Gun sales have slid into "Trump slump" since the election.
The number of gun background checks, which offer a rough indicator for overall firearms sales, has dropped for each month but one, compared with last year, reported The Guardian.
The only exception was May, when a suicide bomber killed 22 people at an Ariana Grande concert in Britain.
The marketing director for one firearms manufacturer based in Oklahoma said the market seems to be saturated, and he said gun owners have gotten "complacent" with Donald Trump as president instead of Barack Obama.
“The fact that everyone perceived Obama to be anti-gun and wants to take your gun rights away made everybody buy, buy, buy until everybody had a surplus,” said Jeremiah Blasi, of Mid America Armament. “Nobody’s as concerned that we’re going to lose gun rights in the immediate future."
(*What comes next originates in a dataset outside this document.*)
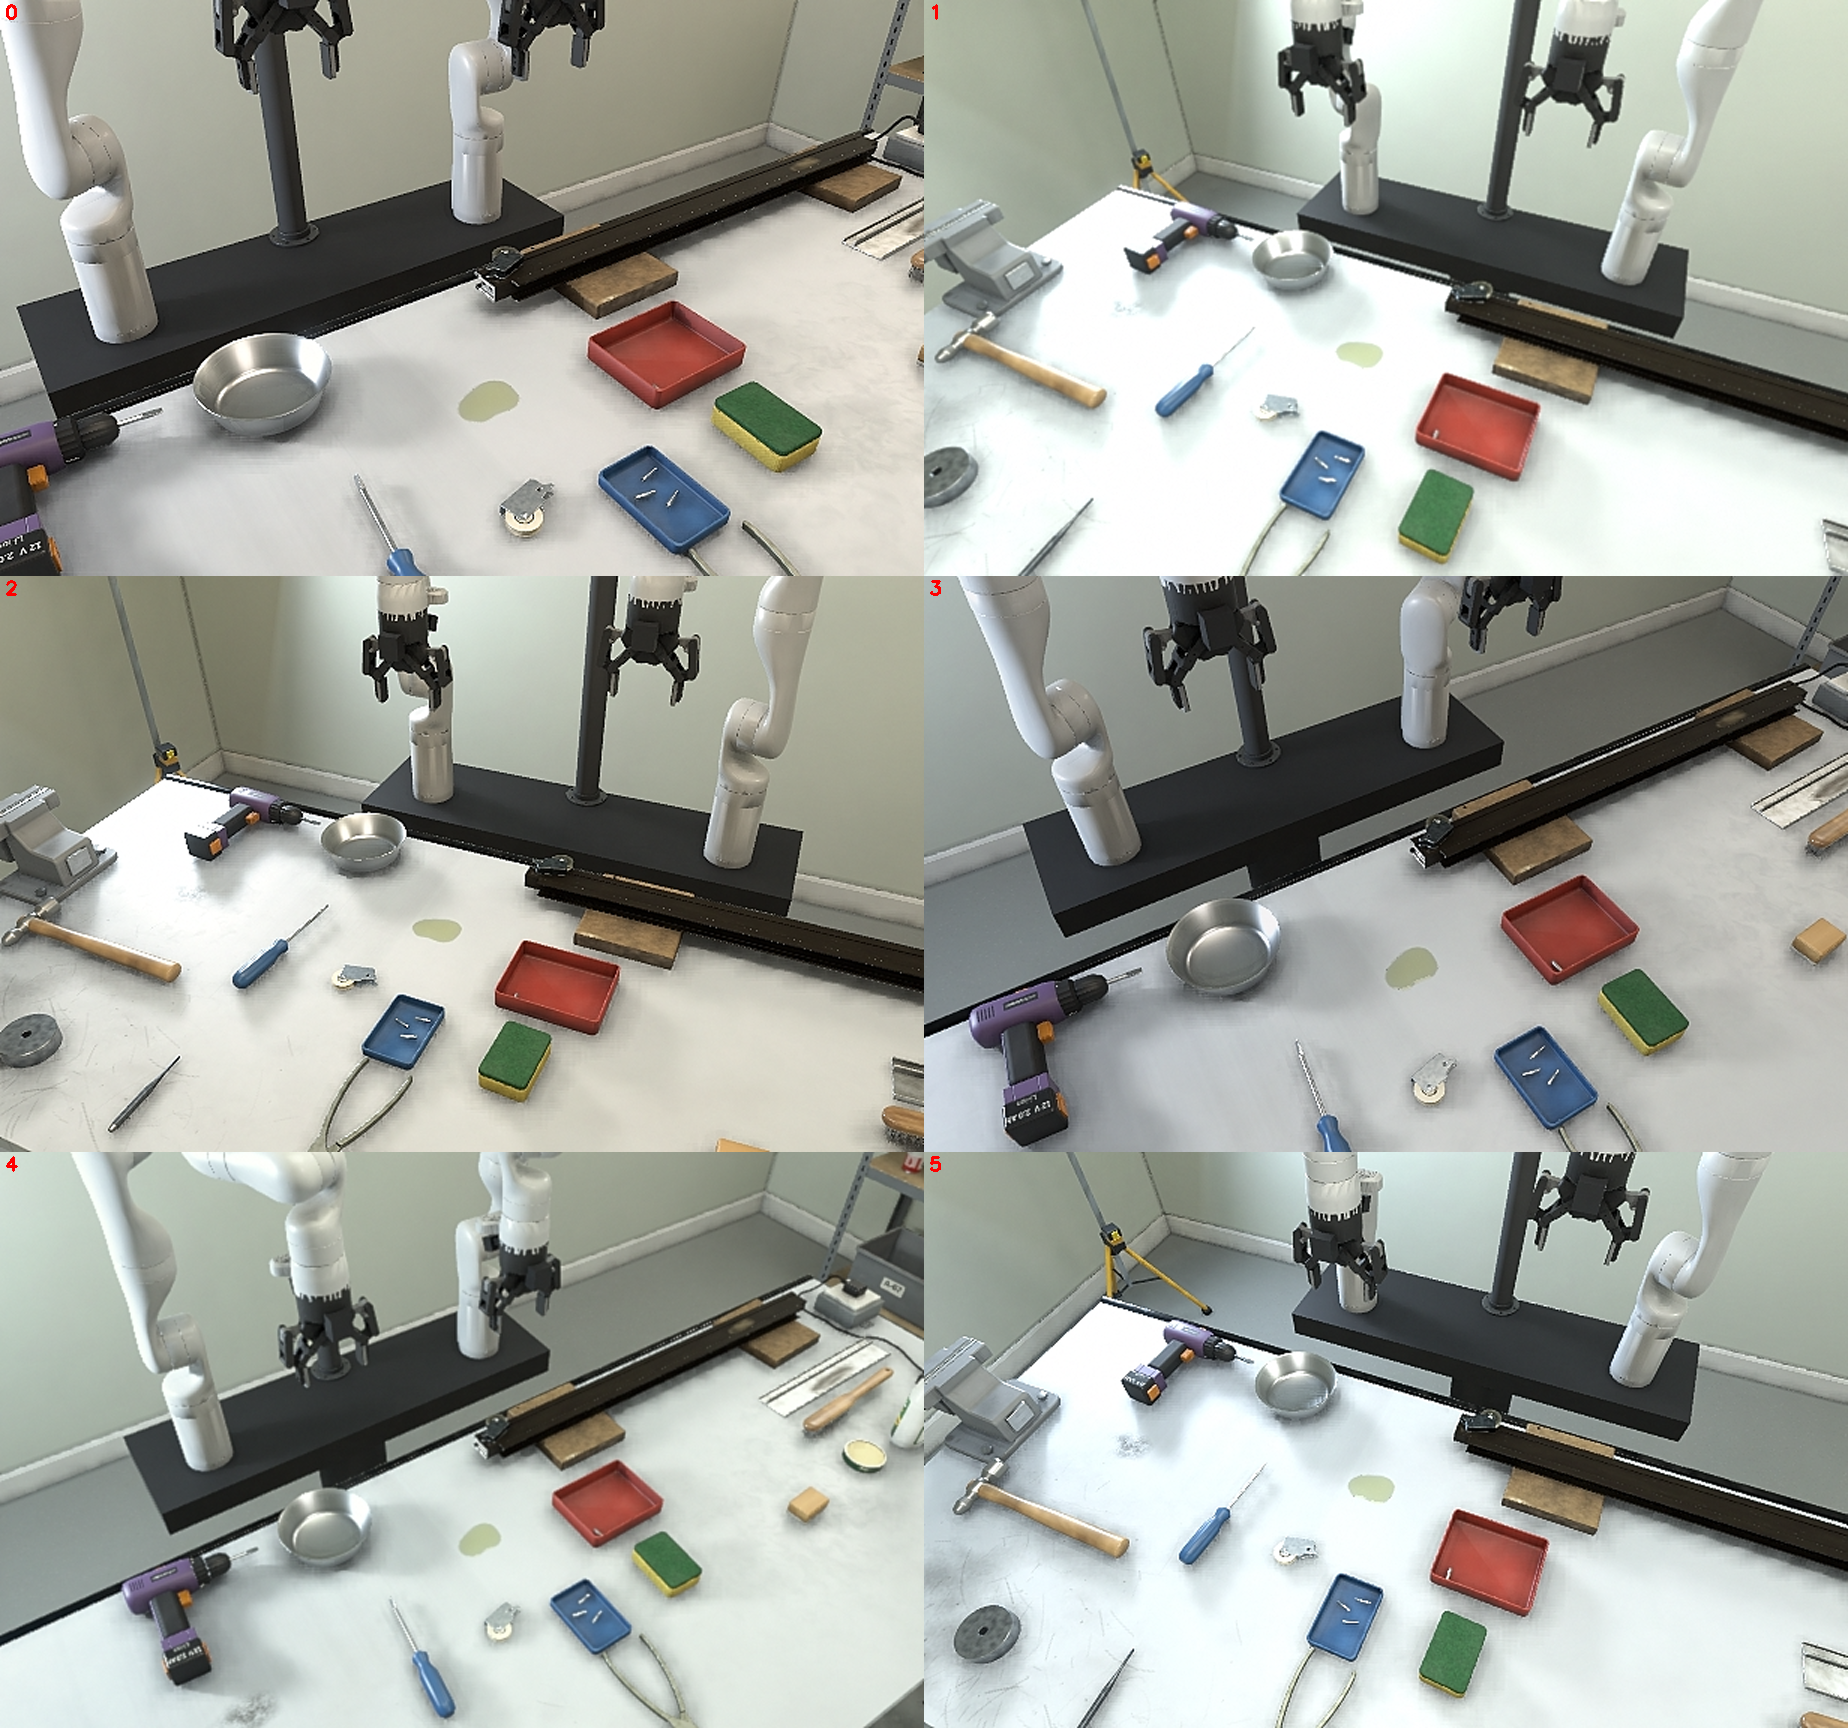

Blasi told The Guardian his company's sales are down 25 percent, compared to last year, and sales at gun shows were off by 50 percent.
Stock prices for Sturm Ruger and American Outdoor Brands Corporation, formerly Smith & Wesson, dropped steeply after the election and remain down following a rebound in the spring.
Despite the drop since last year, the newspaper reported, gun sales remain relatively high compared to the period between 1998 and 2009, before Obama took office.
The spokesman for the National Shooting Sports Foundation, the firearms industry trade association, said 2017 remains on track to be the second- or third-highest year for sales since the background check system began.
Americans owned at least 265 million guns in 2015, according to recent surveys, although some estimates say the number is even higher.
Just 3 percent of Americans own about half of all U.S. guns.